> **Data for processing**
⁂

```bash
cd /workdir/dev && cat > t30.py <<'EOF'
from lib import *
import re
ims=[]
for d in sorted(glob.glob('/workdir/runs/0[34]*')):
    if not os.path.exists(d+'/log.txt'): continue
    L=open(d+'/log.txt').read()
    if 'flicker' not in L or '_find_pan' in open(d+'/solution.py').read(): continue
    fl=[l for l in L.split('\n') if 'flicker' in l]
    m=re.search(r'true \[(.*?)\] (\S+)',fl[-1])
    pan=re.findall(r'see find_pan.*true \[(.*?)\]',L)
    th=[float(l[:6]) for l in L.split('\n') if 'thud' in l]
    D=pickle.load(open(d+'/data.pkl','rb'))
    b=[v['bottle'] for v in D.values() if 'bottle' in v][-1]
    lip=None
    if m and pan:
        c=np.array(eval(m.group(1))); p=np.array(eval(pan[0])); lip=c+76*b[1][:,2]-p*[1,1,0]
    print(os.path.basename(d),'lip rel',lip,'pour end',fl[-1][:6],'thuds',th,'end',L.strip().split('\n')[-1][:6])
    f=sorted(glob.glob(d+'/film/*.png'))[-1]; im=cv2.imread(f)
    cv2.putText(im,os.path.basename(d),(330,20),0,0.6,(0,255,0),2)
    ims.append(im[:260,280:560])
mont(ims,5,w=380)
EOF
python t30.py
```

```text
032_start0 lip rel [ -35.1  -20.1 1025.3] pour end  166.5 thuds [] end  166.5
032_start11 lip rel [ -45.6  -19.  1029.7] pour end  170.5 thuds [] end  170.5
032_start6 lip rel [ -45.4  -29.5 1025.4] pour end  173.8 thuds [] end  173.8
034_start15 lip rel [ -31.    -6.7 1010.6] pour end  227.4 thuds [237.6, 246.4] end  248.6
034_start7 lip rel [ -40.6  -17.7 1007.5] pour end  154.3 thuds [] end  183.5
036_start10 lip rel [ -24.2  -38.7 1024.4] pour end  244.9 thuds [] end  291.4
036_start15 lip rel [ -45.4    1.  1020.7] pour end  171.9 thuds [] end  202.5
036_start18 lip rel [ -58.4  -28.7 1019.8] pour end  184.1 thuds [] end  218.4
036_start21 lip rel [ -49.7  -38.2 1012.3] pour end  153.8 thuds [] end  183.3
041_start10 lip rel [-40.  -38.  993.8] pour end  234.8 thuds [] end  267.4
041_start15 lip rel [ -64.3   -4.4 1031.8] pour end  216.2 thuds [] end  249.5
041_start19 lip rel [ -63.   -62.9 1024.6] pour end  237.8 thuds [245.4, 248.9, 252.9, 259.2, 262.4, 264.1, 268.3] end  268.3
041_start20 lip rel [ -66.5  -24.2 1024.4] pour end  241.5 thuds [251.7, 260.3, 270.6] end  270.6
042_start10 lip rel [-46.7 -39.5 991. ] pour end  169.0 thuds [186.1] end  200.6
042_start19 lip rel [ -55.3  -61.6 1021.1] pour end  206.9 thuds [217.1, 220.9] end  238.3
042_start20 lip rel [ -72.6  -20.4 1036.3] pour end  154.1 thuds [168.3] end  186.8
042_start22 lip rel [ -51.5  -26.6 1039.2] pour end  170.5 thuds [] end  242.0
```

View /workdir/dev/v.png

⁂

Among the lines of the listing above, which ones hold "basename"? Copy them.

    print(os.path.basename(d),'lip rel',lip,'pour end',fl[-1][:6],'thuds',th,'end',L.strip().split('\n')[-1][:6])
    cv2.putText(im,os.path.basename(d),(330,20),0,0.6,(0,255,0),2)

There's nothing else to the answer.